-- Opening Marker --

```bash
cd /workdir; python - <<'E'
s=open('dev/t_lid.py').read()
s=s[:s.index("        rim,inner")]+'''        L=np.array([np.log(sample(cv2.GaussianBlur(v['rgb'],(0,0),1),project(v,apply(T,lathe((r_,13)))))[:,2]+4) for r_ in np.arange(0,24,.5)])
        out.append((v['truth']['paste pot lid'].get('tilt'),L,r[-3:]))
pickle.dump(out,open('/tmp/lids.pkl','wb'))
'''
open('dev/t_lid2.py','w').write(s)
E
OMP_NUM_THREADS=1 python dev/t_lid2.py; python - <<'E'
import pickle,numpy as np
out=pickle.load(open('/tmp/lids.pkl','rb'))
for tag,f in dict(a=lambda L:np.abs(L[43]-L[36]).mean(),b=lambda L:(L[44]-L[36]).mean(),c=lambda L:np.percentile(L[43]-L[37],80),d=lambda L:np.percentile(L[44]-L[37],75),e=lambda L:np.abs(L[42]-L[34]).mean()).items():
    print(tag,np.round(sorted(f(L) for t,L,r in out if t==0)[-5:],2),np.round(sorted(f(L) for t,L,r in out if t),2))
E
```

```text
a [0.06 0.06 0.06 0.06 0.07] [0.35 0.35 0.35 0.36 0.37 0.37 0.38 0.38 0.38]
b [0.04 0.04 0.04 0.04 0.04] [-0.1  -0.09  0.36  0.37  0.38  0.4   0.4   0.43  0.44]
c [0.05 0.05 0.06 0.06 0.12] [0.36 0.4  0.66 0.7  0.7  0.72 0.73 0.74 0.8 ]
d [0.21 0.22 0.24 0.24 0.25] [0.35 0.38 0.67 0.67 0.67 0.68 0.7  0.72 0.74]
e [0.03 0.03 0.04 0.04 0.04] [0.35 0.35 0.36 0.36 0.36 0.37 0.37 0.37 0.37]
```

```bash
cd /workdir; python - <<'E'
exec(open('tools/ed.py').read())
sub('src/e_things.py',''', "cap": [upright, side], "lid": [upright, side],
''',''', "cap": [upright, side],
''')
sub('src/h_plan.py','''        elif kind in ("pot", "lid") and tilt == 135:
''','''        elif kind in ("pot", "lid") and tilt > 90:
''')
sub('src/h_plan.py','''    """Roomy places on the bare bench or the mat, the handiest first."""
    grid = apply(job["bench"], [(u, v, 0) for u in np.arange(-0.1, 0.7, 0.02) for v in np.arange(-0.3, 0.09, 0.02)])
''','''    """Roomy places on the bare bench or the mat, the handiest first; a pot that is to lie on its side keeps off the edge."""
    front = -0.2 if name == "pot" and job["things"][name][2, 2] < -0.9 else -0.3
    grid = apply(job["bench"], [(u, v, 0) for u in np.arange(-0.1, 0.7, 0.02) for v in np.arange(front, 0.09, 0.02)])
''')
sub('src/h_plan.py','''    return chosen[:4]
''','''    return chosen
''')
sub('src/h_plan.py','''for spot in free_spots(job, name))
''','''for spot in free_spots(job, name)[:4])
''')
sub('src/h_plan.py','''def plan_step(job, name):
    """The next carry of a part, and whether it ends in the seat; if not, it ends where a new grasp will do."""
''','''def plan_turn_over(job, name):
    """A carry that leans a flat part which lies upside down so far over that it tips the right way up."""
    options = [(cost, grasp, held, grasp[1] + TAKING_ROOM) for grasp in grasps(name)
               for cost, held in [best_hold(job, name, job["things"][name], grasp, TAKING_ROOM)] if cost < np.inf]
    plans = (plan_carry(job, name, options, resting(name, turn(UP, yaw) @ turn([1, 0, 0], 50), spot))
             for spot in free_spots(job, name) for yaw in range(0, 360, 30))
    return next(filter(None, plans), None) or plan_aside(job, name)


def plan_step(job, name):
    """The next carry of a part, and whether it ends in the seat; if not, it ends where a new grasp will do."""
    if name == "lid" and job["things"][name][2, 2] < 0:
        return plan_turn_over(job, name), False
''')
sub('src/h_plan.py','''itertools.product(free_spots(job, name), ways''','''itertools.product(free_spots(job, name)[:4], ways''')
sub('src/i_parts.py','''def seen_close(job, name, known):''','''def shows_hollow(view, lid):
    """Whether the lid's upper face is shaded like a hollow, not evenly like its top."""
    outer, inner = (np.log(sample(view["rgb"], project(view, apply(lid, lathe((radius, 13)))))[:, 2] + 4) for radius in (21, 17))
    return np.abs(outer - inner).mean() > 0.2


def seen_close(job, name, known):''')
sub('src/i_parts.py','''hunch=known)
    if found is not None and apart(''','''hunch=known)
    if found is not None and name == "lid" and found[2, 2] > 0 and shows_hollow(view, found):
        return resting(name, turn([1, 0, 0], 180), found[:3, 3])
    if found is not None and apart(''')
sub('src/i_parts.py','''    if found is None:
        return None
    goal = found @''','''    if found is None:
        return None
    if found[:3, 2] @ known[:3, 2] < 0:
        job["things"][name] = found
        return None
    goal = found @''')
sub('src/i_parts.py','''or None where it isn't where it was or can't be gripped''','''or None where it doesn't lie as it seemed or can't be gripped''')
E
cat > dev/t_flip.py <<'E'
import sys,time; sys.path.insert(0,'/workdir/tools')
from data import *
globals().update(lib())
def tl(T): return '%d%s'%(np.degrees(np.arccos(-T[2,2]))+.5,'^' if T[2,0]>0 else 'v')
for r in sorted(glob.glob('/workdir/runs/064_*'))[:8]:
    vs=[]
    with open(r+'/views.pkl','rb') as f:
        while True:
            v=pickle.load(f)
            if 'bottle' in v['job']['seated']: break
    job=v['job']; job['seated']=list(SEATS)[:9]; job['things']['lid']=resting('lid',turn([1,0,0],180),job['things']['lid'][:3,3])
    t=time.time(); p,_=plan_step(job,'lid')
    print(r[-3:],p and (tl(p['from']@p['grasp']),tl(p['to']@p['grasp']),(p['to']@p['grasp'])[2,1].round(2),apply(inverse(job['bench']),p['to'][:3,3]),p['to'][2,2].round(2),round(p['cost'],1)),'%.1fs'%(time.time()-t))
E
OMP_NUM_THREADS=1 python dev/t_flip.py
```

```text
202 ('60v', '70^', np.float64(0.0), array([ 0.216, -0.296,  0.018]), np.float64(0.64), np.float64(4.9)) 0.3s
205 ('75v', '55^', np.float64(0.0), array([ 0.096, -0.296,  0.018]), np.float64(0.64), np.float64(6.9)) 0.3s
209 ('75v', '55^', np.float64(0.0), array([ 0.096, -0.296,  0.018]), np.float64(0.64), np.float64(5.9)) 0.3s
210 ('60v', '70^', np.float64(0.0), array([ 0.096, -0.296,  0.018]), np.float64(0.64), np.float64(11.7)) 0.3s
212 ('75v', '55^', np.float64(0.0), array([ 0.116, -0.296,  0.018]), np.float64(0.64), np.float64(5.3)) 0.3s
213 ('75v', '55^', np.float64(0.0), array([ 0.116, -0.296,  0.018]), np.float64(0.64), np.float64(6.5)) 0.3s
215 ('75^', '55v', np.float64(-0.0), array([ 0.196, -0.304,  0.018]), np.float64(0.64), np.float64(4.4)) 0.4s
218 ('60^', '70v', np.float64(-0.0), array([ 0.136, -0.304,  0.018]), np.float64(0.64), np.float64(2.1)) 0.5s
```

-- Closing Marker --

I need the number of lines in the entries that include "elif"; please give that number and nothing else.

2